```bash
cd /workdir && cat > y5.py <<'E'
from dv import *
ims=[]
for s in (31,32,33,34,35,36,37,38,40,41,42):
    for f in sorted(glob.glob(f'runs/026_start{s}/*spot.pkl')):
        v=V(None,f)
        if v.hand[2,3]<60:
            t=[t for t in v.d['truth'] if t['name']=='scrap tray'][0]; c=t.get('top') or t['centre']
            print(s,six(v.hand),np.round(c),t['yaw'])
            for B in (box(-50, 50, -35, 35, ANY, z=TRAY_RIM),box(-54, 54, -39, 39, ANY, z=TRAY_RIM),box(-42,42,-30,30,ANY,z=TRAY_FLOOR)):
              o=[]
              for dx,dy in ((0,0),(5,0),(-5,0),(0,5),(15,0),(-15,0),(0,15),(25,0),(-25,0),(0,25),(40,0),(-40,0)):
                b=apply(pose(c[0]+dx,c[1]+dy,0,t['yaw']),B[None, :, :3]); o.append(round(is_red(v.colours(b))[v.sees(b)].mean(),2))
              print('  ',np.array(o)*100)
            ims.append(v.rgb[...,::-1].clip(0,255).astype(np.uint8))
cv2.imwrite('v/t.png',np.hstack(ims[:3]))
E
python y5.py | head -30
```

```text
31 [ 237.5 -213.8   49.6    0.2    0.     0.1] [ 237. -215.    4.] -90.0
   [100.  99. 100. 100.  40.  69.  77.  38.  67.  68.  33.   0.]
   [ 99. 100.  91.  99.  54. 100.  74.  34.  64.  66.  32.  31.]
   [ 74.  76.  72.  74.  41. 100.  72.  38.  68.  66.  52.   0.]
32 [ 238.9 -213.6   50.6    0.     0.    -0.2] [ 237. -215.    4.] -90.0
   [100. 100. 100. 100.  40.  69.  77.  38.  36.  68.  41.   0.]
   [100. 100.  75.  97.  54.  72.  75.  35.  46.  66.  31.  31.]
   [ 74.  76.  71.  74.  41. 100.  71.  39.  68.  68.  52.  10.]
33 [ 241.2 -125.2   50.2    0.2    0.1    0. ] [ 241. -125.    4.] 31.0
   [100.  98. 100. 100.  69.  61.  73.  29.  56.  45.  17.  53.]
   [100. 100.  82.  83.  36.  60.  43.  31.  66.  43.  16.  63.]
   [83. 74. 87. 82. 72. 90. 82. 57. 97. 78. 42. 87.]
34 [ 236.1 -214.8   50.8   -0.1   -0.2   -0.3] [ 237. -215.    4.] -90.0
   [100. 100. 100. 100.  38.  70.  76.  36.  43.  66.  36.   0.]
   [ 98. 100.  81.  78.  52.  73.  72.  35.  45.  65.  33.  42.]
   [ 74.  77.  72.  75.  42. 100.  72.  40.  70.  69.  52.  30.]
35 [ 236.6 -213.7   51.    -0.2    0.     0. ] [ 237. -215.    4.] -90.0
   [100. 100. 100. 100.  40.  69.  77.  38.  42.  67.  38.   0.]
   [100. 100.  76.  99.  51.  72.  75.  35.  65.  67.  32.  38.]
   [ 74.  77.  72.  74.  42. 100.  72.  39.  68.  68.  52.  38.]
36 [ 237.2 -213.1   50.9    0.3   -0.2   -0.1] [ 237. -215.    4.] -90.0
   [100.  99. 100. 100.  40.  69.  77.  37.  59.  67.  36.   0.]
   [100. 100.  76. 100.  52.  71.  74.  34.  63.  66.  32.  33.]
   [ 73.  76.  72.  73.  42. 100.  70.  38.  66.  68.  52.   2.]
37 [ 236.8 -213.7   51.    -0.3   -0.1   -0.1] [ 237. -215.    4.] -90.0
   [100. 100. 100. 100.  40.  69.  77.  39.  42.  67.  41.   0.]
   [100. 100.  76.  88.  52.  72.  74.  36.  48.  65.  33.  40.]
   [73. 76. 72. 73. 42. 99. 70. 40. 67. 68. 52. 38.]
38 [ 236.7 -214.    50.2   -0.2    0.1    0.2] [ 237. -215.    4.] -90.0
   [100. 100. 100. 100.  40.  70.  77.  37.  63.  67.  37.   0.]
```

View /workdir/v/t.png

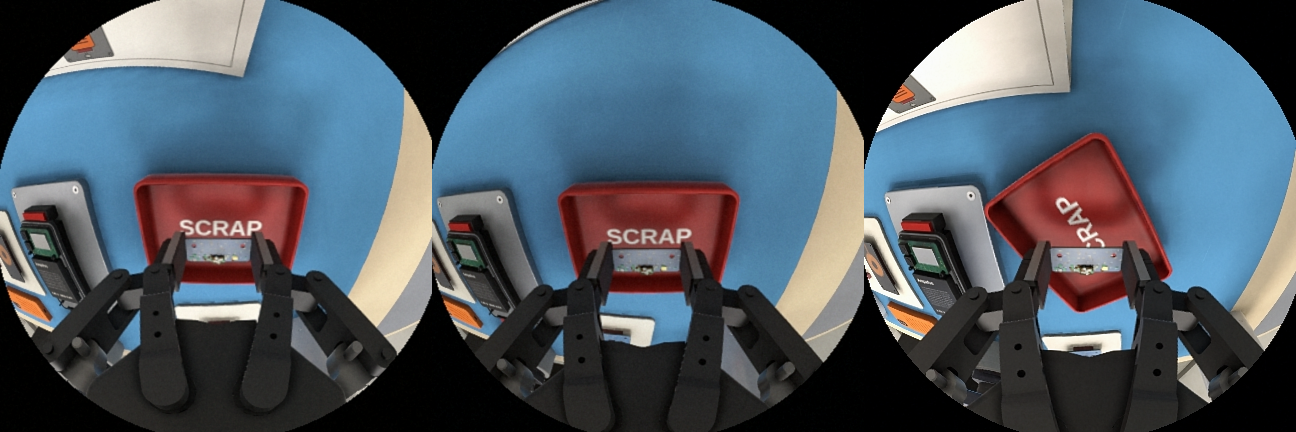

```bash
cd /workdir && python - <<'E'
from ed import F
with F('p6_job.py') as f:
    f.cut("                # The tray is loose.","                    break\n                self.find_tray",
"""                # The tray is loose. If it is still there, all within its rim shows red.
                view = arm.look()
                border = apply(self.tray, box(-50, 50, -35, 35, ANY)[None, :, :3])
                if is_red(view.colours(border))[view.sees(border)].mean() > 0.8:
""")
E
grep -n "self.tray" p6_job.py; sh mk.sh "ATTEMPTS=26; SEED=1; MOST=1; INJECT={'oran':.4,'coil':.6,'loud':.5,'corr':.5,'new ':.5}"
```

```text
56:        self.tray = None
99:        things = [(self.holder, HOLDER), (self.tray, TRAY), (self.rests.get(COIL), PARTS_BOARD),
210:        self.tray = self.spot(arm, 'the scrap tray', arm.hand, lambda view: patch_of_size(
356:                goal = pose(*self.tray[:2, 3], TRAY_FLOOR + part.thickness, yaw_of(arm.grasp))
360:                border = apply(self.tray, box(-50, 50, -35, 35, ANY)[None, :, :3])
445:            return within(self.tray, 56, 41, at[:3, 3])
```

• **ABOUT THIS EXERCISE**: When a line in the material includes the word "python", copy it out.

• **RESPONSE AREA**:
python y5.py | head -30
cd /workdir && python - <<'E'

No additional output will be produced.